Late last month, the way vehicles are investigated by police after an accident significantly changed following a groundbreaking privacy rights opinion handed down by a panel of judges for the Fourth District Court of Appeals.
In a divided 2-1 decision, the appeals court said that police must have a search warrant before pulling data from a vehicle’s “black box,” reinforcing that today’s constantly evolving computerized cars should have the same privacy protection as smartphones.
Just like many airplanes, cars today have black boxes or computer modules that contain information that can lead investigators as to the cause of a crash.
The Fourth District Court of Appeal’s decision came in a case involving a Delray Beach man charged with DUI manslaughter and vehicular homicide in connection with a high-speed crash that killed his front-seat passenger.
Delray Beach police investigating the crash downloaded information from the vehicle without obtaining a warrant. The defendant, Charles Worsham Jr., sought to suppress the information contained in the black box arguing that police should not have been allowed to search it without a warrant.
“Considering that the data is difficult to access and not all of the recorded information is exposed to the public, Worsham had a reasonable expectation of privacy, and we agree with the trial court that a warrant was required before police could search the black box,” wrote Judge Robert M. Gross.
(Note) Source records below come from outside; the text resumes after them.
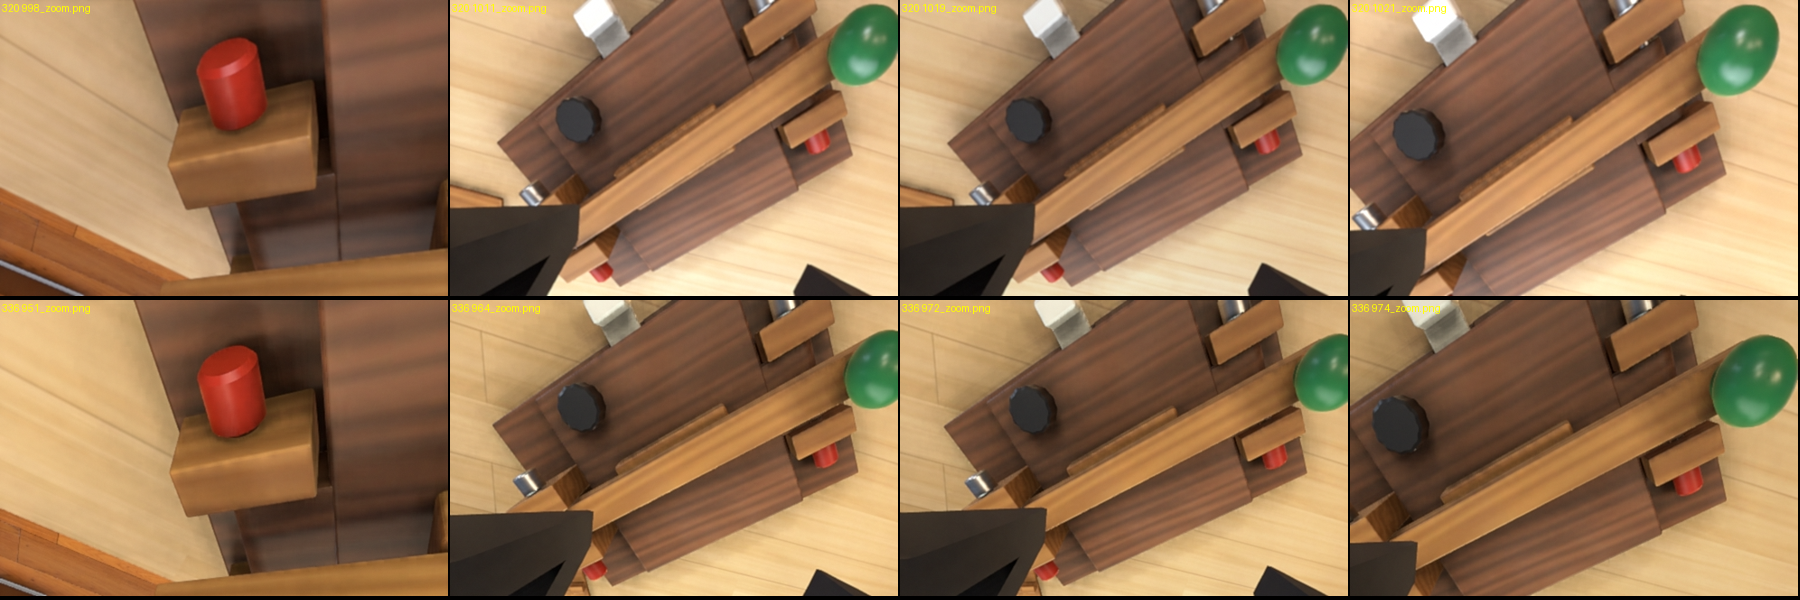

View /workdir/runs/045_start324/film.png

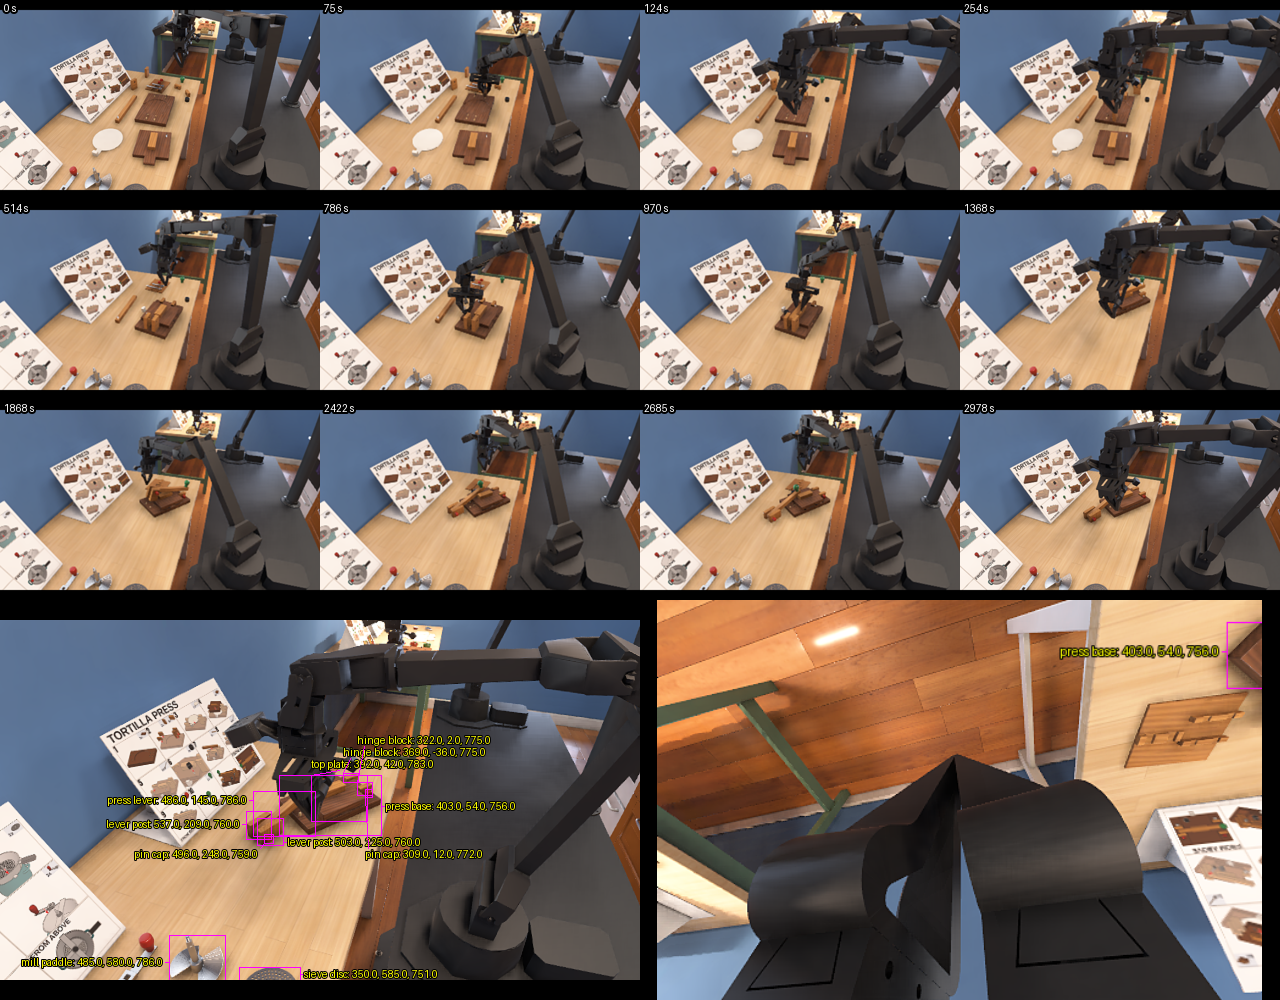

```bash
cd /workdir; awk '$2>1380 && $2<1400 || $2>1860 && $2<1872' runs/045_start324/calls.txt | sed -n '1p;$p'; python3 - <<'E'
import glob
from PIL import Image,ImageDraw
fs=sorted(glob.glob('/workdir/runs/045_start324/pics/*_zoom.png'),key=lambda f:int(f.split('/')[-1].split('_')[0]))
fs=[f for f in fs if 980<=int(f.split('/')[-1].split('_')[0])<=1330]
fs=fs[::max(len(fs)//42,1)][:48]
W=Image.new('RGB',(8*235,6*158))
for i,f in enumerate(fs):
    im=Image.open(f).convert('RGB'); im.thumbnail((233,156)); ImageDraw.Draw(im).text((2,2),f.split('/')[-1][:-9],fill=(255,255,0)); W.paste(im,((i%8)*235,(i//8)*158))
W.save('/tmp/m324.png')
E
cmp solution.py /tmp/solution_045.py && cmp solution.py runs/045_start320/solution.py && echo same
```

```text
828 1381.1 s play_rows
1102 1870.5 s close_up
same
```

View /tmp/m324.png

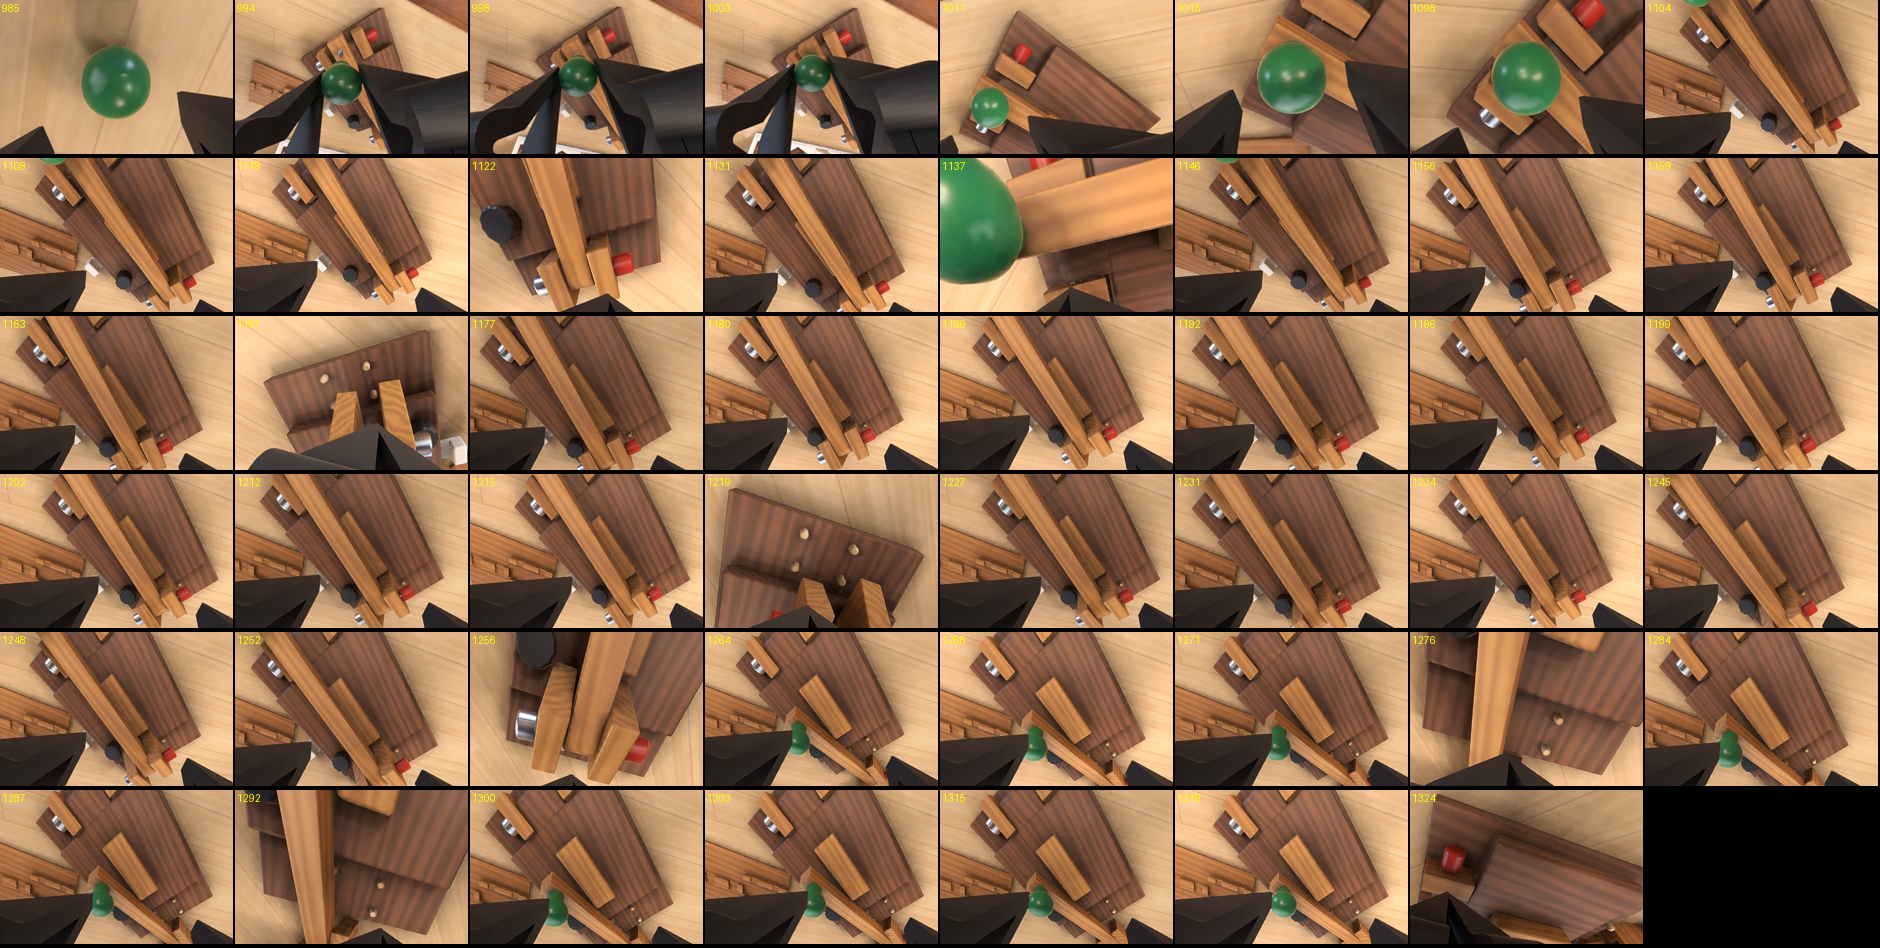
Comparisons were made to issues involving privacy and the accessibility to personal information stored on modern cell phones.
Judge Alan Forst, who dissented, said he didn’t believe a vehicle’s black box could be compared to a smartphone.
“The private data in a cell phone is, for the most part, created by the owner and is password protected by the owner for his/her own benefit and privacy,” he wrote. In comparison, information on a vehicle’s black box “is collected and stored in the interest of public safety, including the safety of the vehicle’s driver.”
Information from black boxes, or event data recorders, has been used in vehicular homicide prosecutions in South Florida since 2003.